这几日她将橙月都一并拨给禾悠然。她觉得既然司峥在他们看起来命不久矣,朱傅两家此刻也不会急于一时有什么动作,这不今天又独自带着司峥出府去了。
橙月不在,姜玲珑也就干脆不梳髻,她若不是有正事,平日里本就穿着简朴,脸上略施粉黛,手中浅青的发带在颈后一系,任额际垂着些许散发,倒有几分像女先生、士大夫的模样,出尘不染,清雅如月。
她同司峥逛街市的目的很明确,就是看看有没有类似针细的玩意儿,且需中空。
在城东晃了一圈没有收获,看着司峥脚下有些失力,便带他就近去了家糖水铺子。铺子不大,能坐的位置就那么几个,好在这个时间没什么客人,他们坐下之后姜玲珑便要司峥脱靴。
“又没人看,怎么扭扭捏捏的。”她一边笑他,一边伸手把他的小靴子脱下来,隔着布袜侧按他的脚后跟,“怎么样,是不是好些?”
司峥小脸一红,点了点头。他从刚才起就站不住了,立在她边上等她向别人问事的时候,一直左右交替着转移重心,脚底板又酸又痛。可他硬是一句累没说,就闷声跟着姜玲珑,她去哪儿,他就去哪儿,在外头小手死死攥着姜玲珑的食指,片刻不离。
“下次累了要说。”她捏完,正好糖水也上桌了,便让司峥自己穿靴,腾出手给他舀了两勺甜豆花,放去他面前。
“玉兔姐姐,是不是没有你说的针管,就动不了刀了?”他没急着吃,反倒乖巧地将姜玲珑盛给他豆花上的两颗糯米果子,分了一颗去她碗里。他人小,自然是和姜玲珑坐在一边,问的时候便有意减低了音量。
“除非你没有痛感。”她在这方面说得向来直接。
“……我不想死。”
“不会的。”她将孩子往怀里搂了搂,“才找了两三日,好事多磨,总有办法的。别担心,先吃点好吃的,肯定比你平时吃的要可口新鲜多了。”

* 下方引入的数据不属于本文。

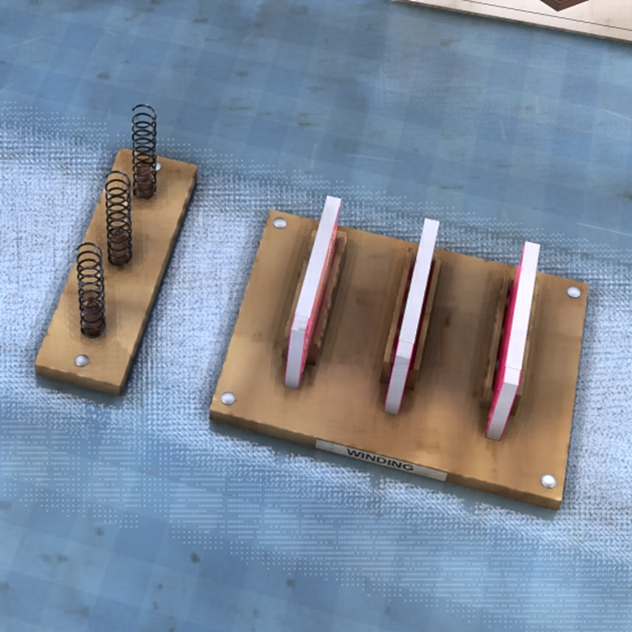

另一边,司琪司洛每日要营训,府里常在的就只剩司秦和二公子司贤了。
比起那两个武将儿子,司贤要心思活泛和细腻得多。像偶尔显露的老狐狸版本的司秦。对于姜玲珑在朝堂上的利落反应和说一不二,他同司秦一样感到惊喜。尤其是,事后证实她的顾虑,都是准确的。
司秦在书房正同几位学士议事。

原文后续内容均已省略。